Measures of capacity predict individual differences in cognitive ability, including scholastic aptitude, intelligence, and aging-related cognitive change 1 and 2. Moreover, changes in working memory capacity accompany neurological and psychiatric disease [3] and may underlie behavioral Venetoclax research buy and cognitive deficits associated with these disorders [4]. However, just as the world is dynamic, so is the working memory system adapted
to address these dynamics. Thus, control processes are required in order to rapidly and selectively store information in memory (input control), to rapidly and selectively deploy subsets of that information for use in behavior (output control), and to selectively eliminate an obsolete representation from memory when its predicted utility declines (reallocation). Such control functions would seem to be crucial for strategically making use of capacity-limited working memory.

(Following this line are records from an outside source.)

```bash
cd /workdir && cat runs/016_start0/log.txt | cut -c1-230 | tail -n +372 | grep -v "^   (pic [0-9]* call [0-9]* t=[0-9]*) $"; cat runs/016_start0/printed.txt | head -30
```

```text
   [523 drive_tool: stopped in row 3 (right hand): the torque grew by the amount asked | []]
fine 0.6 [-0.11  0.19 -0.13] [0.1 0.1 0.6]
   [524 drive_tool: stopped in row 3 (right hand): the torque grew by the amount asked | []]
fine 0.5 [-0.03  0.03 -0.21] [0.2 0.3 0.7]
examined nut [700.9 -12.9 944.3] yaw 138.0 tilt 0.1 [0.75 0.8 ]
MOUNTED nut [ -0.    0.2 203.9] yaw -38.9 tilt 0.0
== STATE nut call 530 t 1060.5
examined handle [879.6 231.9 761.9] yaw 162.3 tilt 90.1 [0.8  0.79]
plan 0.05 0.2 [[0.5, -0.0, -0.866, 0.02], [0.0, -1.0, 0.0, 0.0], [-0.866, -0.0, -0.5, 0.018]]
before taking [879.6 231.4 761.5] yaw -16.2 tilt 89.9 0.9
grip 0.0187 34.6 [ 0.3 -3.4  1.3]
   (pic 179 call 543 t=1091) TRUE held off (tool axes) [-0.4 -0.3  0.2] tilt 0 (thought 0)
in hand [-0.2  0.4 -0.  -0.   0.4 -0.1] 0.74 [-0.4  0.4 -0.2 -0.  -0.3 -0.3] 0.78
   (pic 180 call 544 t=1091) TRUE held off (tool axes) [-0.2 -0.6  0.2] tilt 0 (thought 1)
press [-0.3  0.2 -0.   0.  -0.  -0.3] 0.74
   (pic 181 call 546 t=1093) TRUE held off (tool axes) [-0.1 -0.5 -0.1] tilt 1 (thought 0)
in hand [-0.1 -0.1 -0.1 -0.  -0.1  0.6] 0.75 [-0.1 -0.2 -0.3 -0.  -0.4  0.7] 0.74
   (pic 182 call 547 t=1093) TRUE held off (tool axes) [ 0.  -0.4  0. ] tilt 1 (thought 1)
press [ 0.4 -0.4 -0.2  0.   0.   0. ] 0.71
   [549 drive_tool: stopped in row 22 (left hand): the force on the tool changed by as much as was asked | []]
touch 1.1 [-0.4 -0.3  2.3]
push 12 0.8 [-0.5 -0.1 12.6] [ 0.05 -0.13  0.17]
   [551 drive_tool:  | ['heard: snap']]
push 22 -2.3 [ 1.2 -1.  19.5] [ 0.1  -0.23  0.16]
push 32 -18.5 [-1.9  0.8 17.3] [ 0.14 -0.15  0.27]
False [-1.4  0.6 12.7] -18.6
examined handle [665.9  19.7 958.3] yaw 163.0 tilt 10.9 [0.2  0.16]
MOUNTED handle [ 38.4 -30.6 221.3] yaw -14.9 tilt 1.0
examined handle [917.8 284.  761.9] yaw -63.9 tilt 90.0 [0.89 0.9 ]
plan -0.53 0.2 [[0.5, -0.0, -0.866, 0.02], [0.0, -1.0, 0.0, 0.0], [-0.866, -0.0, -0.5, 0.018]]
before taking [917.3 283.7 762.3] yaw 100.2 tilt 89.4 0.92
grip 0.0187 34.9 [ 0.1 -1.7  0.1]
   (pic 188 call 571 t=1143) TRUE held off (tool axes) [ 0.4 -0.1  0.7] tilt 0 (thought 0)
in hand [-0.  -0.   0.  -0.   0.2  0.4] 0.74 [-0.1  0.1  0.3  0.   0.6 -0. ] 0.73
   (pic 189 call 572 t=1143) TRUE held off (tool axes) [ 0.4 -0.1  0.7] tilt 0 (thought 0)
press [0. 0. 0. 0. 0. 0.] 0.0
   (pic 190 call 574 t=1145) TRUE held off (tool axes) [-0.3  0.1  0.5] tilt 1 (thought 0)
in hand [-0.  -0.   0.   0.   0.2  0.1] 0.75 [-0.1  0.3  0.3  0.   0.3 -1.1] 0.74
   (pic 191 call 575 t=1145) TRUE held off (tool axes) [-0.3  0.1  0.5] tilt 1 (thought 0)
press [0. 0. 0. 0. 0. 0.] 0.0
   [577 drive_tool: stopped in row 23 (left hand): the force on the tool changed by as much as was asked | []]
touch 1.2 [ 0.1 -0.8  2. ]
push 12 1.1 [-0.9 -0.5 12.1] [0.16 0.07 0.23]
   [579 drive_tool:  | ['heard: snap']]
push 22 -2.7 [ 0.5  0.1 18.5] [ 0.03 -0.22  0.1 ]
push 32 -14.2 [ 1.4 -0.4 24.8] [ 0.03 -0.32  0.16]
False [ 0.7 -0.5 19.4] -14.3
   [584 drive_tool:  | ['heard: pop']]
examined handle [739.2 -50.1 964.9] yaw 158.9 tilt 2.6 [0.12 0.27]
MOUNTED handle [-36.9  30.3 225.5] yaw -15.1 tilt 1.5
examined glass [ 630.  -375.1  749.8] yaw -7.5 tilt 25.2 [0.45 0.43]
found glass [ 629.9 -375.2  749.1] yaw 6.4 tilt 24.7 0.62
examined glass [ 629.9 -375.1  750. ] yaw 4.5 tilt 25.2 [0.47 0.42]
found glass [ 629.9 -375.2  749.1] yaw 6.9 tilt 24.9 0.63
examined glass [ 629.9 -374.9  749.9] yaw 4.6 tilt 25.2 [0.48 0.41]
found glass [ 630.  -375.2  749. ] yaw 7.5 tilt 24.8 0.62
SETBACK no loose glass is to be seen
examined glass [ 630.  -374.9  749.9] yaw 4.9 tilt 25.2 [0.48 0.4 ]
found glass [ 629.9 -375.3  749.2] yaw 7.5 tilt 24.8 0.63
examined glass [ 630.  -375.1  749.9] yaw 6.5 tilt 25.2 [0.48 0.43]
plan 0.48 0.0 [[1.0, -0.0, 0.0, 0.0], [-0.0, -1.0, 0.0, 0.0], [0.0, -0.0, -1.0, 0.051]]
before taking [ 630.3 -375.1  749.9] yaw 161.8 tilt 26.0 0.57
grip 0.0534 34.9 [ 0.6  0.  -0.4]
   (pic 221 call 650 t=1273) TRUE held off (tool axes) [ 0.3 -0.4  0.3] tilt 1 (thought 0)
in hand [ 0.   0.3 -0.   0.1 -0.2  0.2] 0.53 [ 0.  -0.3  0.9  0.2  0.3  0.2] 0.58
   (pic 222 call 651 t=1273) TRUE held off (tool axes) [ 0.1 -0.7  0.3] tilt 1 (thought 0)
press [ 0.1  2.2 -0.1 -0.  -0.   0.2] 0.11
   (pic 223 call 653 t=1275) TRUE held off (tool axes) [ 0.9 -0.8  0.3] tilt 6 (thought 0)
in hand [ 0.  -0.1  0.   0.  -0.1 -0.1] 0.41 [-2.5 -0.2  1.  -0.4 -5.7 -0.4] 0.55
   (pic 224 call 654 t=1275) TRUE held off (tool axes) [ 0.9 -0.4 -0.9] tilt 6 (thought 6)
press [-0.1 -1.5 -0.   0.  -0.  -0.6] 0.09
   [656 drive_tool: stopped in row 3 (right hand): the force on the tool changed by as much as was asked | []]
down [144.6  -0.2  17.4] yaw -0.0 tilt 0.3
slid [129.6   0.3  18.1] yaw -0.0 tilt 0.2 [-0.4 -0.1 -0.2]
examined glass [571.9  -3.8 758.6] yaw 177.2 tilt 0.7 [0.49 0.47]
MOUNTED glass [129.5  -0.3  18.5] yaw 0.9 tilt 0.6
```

And indeed, though less understood, individual differences in these control processes could be equally or even more important than the size of a static capacity for intellectual ability. Though still in its early stages, the last few years have yielded rapid advances in our understanding of how the brain solves the input, output, and allocation control problems facing working memory. These experiments have associated all three functions
with interactions between frontal and basal HSP phosphorylation ganglia systems. Below, we review this work to outline an account of how the brain manages working memory. There is a clear parallel between the problems addressed by working memory control processes ADP ribosylation factor and the fundamental
challenges faced by an animal’s motor system. Consider the task of hunting for dinner. For example, a predator must program motor actions on the basis of transiently observed information about prey (input control); maintain these programs until the time is right, enacting only the most appropriate motor program at that time (output control); and finally, refrain from perseveratively considering outdated motor programs, should the prey escape (reallocation; Figure 1a). Thus, demands on selective encoding, maintenance, utilization, and clearing of information face a variety of species. This similarity motivates the search for neural solutions that might also be shared across species. Indeed, recent phylogenetic analyses show that the basal ganglia (BG) has been highly conserved evolutionarily — all its major structures preserved since their debut in an unknown ancestor common to all vertebrates [5]. This conservation of structure may attest to the BG’s efficacy in solving the action selection problems faced by many species. One way to describe the dynamics of this selection function is as a gate that regulates the passage of information from one neural circuit to another [6], such as in the case of motor selection, between thalamus and motor cortex.